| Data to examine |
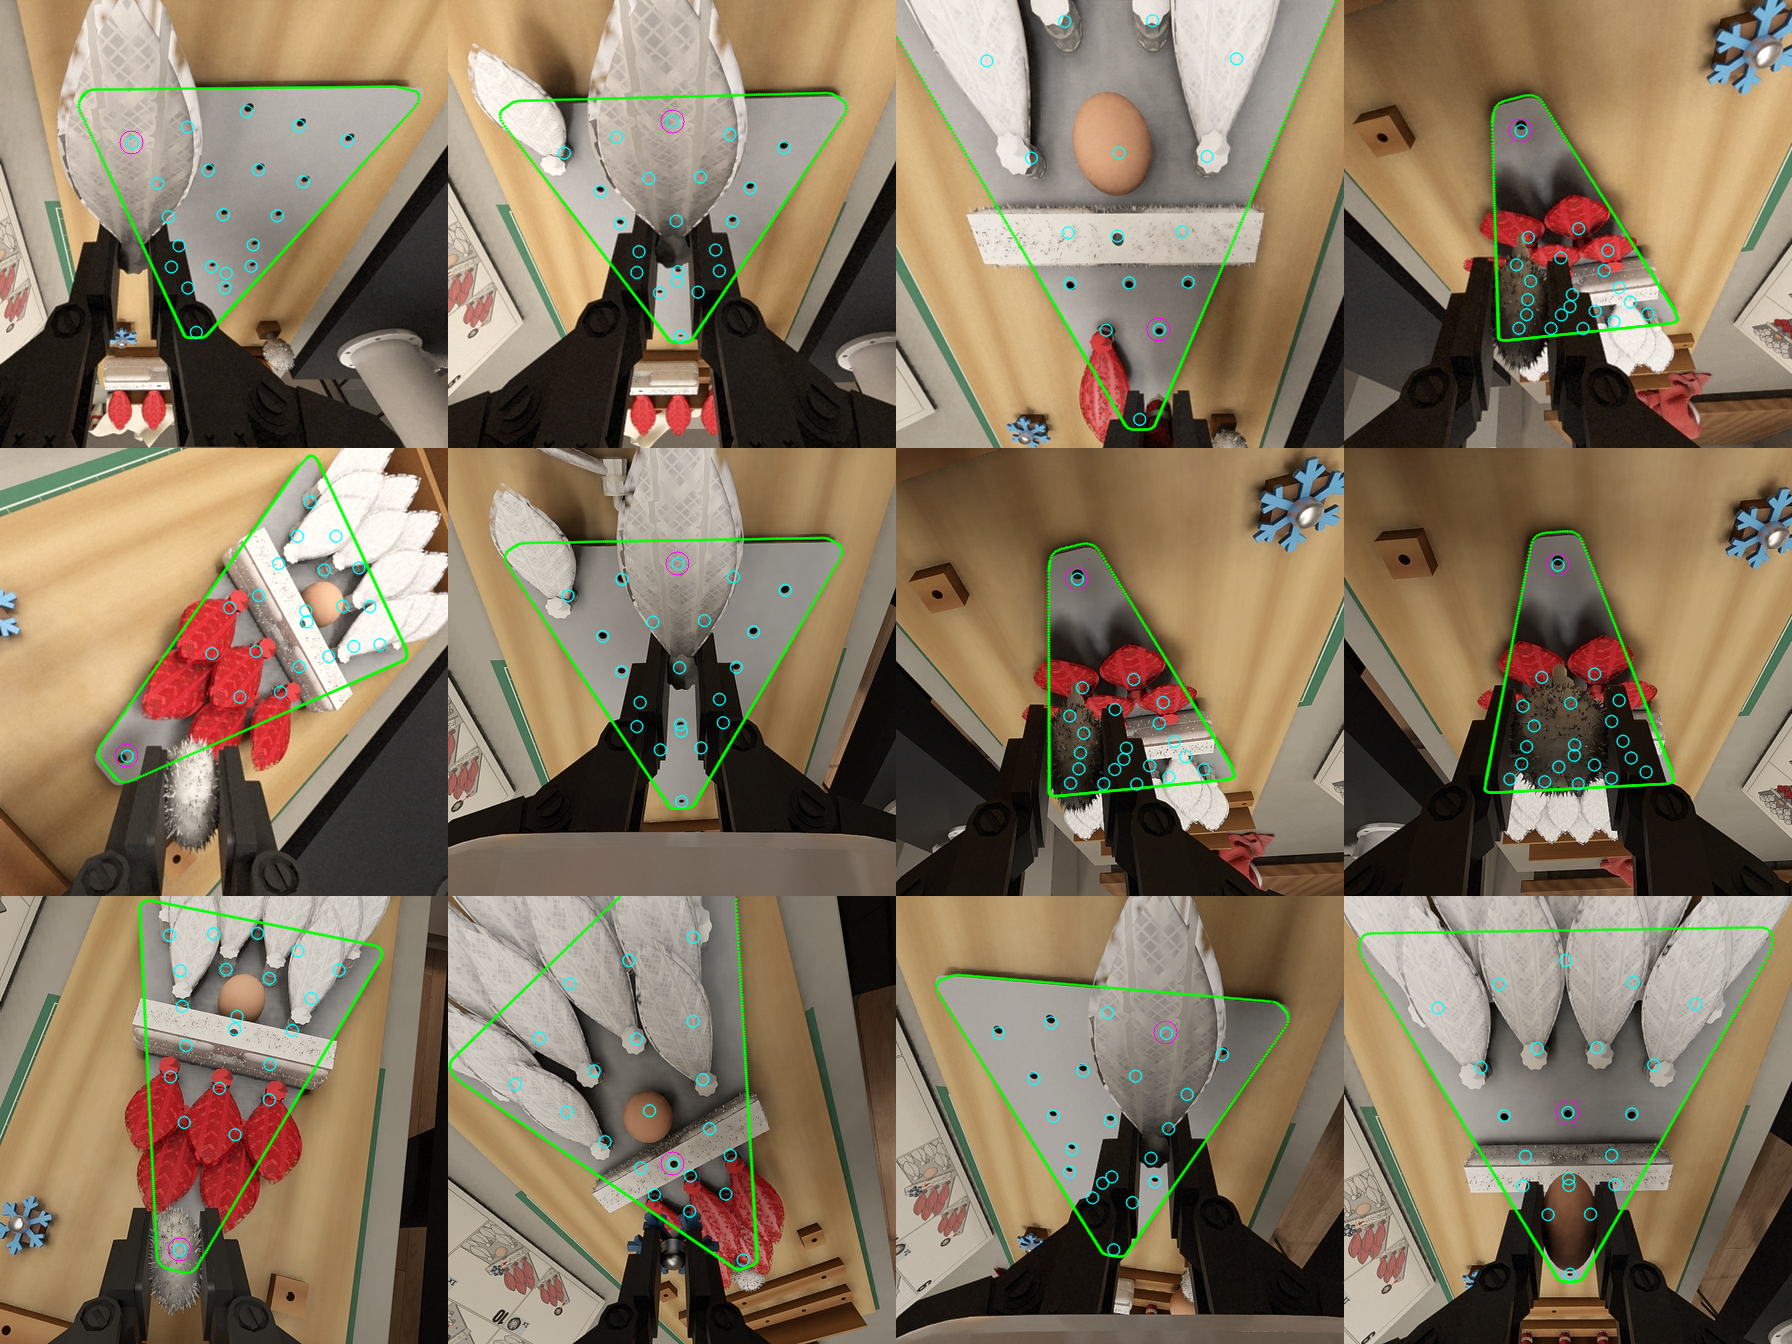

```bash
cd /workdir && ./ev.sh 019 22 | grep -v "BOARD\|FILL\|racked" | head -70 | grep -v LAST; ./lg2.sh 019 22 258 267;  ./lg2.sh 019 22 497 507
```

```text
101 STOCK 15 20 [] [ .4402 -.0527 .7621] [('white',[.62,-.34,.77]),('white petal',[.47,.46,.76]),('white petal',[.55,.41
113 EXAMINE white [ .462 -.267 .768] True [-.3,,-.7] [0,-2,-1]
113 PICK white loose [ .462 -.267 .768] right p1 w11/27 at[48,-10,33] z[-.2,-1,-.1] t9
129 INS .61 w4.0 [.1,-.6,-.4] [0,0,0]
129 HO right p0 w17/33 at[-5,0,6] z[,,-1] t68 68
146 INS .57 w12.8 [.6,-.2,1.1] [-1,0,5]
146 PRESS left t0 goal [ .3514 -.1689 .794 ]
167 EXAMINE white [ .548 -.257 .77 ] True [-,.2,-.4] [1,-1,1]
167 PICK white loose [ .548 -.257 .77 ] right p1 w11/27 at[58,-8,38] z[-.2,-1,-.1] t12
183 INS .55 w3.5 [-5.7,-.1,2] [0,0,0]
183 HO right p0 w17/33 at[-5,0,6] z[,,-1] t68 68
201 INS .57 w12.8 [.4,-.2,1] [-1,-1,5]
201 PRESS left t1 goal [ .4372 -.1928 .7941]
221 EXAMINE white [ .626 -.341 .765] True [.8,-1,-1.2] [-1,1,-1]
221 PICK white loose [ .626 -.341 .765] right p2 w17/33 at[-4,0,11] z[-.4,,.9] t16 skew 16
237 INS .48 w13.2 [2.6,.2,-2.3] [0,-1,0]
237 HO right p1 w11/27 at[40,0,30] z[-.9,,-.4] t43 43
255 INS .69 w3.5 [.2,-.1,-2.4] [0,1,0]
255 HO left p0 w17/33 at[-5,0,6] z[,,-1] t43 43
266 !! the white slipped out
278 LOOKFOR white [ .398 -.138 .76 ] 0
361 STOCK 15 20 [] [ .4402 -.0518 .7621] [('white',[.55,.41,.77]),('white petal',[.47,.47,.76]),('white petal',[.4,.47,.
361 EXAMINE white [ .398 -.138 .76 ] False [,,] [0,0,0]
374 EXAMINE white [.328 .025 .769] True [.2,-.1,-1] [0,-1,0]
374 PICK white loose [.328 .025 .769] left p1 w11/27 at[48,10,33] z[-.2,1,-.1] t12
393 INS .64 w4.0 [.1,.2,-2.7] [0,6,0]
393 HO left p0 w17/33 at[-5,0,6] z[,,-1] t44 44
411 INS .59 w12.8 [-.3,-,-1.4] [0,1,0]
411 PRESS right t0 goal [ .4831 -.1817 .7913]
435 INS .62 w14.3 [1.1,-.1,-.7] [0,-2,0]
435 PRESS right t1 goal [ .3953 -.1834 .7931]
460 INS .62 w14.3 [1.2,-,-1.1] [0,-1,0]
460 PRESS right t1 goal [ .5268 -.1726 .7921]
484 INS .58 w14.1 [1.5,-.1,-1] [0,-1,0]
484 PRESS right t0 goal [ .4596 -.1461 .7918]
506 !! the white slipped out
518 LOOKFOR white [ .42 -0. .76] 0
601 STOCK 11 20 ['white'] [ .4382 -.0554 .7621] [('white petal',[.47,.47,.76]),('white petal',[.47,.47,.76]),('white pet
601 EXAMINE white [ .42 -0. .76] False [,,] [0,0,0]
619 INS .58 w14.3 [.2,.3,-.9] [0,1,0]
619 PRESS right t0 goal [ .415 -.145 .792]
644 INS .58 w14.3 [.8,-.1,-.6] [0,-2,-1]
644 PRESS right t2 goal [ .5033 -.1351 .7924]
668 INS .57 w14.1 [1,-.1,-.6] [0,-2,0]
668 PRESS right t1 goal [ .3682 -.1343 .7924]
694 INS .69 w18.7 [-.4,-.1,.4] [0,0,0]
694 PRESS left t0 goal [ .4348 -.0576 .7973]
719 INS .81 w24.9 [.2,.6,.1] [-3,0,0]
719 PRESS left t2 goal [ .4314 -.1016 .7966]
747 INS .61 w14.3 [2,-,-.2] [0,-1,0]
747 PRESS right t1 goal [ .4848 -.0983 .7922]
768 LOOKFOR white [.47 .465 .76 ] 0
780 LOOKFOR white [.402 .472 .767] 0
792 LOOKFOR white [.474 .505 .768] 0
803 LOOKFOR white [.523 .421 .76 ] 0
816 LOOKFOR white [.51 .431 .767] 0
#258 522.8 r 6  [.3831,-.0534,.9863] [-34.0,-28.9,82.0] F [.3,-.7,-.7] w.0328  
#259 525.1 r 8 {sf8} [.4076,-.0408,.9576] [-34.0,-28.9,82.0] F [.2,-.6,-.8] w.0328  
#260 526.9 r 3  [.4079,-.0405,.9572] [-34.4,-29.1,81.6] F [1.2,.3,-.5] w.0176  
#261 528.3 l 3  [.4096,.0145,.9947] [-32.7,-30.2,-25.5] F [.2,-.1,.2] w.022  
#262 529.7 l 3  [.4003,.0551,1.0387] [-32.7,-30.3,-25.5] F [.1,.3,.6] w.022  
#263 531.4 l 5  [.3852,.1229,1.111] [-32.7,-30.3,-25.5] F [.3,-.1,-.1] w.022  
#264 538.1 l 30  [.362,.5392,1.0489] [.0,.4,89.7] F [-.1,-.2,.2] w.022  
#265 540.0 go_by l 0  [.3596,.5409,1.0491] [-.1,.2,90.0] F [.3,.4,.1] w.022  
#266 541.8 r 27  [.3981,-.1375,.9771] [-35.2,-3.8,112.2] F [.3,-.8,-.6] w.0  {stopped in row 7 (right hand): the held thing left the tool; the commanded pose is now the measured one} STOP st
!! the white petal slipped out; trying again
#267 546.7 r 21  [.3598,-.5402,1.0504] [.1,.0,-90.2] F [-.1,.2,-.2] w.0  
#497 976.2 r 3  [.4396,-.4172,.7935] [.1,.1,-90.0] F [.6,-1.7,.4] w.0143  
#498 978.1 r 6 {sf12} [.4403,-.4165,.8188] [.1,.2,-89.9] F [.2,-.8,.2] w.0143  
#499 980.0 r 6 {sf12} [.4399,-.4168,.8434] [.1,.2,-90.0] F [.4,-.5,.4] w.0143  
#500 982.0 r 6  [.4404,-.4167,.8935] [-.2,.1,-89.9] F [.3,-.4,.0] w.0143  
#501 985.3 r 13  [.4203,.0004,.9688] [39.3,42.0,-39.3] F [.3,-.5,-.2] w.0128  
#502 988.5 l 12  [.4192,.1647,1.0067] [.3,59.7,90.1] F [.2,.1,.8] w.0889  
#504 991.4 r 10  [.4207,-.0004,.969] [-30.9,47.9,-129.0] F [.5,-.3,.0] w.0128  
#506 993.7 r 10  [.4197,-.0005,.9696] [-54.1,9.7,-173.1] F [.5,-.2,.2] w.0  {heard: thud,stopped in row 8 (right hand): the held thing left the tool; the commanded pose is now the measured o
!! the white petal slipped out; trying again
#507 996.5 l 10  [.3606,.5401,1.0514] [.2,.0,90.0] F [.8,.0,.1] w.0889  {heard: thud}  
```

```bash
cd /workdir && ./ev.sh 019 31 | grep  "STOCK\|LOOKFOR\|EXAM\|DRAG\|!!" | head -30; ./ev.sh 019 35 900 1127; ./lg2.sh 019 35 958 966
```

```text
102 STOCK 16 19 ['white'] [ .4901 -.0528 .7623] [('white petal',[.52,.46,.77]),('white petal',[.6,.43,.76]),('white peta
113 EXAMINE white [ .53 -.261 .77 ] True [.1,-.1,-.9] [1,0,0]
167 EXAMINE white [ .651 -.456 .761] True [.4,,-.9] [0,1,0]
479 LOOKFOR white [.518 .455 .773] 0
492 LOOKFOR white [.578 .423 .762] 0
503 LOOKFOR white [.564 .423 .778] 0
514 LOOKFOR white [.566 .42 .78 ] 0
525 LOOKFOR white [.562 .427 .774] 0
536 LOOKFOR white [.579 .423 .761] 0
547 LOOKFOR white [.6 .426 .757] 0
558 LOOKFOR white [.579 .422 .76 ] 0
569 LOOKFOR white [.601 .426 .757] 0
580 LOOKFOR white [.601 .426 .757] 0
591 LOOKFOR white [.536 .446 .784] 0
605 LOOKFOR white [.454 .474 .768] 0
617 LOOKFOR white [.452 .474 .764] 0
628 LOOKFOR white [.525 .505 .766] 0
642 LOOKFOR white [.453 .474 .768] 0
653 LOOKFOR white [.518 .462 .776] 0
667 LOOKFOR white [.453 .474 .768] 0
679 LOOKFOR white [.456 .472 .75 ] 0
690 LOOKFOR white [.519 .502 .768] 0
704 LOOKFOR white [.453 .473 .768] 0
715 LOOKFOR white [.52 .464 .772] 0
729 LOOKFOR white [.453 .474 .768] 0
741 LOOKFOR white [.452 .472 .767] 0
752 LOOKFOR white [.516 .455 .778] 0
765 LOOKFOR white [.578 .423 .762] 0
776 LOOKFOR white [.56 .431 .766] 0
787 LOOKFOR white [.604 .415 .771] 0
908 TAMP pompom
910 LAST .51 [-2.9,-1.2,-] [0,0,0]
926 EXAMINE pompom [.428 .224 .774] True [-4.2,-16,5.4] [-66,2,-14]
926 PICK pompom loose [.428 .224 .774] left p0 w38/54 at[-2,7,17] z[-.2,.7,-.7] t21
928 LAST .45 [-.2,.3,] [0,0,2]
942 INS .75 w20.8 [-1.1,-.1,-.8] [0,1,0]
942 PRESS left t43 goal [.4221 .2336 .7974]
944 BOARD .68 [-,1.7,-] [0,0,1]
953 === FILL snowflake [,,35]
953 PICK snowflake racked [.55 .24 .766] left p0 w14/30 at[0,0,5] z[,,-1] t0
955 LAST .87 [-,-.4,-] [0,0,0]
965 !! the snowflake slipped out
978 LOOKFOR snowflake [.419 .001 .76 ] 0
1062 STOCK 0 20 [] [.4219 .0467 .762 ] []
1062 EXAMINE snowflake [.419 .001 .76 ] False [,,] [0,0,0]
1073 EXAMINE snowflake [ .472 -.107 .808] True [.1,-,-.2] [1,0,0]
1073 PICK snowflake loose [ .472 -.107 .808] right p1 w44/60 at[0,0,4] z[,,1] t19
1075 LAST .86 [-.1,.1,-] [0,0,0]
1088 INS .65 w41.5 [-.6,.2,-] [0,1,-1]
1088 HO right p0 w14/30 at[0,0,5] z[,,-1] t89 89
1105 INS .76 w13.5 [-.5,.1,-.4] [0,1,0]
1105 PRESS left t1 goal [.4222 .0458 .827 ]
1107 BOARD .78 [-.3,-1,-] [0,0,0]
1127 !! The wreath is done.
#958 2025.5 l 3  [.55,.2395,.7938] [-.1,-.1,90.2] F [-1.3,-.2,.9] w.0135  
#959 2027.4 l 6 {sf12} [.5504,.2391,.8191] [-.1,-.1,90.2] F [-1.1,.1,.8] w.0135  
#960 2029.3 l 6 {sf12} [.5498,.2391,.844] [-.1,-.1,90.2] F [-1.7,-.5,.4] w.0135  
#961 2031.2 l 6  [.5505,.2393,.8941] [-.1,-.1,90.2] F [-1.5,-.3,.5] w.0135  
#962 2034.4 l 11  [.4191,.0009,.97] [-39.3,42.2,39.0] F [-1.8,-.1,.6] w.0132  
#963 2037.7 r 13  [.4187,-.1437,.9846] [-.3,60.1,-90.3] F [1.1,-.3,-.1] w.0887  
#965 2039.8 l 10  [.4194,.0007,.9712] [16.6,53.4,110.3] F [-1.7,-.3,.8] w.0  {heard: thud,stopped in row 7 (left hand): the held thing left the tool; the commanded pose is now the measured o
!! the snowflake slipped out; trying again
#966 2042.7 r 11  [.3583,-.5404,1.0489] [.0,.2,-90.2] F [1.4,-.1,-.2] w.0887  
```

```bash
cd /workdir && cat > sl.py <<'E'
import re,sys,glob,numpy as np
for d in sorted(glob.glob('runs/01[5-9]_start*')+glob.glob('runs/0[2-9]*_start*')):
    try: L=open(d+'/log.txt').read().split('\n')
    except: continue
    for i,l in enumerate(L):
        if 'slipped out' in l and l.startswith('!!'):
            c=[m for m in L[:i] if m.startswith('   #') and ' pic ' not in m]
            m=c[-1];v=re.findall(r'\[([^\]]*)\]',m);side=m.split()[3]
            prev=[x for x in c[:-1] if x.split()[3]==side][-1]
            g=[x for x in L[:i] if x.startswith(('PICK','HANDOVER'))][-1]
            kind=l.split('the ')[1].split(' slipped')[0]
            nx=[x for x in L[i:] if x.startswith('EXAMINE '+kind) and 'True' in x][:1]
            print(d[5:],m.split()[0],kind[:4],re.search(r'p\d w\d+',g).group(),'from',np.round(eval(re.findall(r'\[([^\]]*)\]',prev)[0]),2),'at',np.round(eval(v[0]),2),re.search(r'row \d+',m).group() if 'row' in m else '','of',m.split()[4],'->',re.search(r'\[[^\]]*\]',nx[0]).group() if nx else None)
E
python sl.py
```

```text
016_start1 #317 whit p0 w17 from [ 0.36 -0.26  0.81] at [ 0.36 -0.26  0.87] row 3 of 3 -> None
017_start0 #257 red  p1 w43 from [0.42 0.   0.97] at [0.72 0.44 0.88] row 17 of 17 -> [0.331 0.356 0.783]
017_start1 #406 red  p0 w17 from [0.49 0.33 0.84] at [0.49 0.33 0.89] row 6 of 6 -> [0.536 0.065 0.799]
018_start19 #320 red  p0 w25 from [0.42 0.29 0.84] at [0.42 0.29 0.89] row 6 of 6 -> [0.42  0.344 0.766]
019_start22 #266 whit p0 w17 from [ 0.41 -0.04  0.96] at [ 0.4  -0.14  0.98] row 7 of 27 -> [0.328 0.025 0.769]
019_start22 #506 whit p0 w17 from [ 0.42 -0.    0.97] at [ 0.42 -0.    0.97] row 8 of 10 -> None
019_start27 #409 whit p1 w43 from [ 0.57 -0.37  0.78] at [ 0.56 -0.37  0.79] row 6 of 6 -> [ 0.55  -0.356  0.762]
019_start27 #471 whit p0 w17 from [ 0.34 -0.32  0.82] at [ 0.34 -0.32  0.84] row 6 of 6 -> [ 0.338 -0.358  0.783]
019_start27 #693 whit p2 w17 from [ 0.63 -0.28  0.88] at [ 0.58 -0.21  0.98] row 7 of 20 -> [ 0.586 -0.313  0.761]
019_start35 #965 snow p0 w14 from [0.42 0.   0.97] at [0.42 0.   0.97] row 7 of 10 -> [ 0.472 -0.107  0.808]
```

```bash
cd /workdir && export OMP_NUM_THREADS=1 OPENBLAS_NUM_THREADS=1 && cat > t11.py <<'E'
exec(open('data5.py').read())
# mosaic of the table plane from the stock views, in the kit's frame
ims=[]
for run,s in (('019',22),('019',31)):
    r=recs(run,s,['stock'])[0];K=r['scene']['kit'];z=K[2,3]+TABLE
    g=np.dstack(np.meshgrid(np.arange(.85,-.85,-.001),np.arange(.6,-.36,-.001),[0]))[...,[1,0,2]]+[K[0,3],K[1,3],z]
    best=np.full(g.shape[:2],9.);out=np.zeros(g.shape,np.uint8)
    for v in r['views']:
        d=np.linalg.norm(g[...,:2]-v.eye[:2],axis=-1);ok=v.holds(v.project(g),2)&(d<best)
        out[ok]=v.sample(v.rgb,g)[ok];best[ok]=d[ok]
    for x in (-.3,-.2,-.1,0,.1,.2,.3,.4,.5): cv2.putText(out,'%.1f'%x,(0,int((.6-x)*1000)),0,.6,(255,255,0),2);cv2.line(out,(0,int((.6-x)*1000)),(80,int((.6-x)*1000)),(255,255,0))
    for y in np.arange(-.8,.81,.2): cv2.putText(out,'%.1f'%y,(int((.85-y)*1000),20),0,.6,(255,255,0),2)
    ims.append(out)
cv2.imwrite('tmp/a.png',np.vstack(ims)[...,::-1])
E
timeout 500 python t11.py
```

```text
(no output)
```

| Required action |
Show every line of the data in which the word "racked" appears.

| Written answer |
cd /workdir && ./ev.sh 019 22 | grep -v "BOARD\|FILL\|racked" | head -70 | grep -v LAST; ./lg2.sh 019 22 258 267;  ./lg2.sh 019 22 497 507
953 PICK snowflake racked [.55 .24 .766] left p0 w14/30 at[0,0,5] z[,,-1] t0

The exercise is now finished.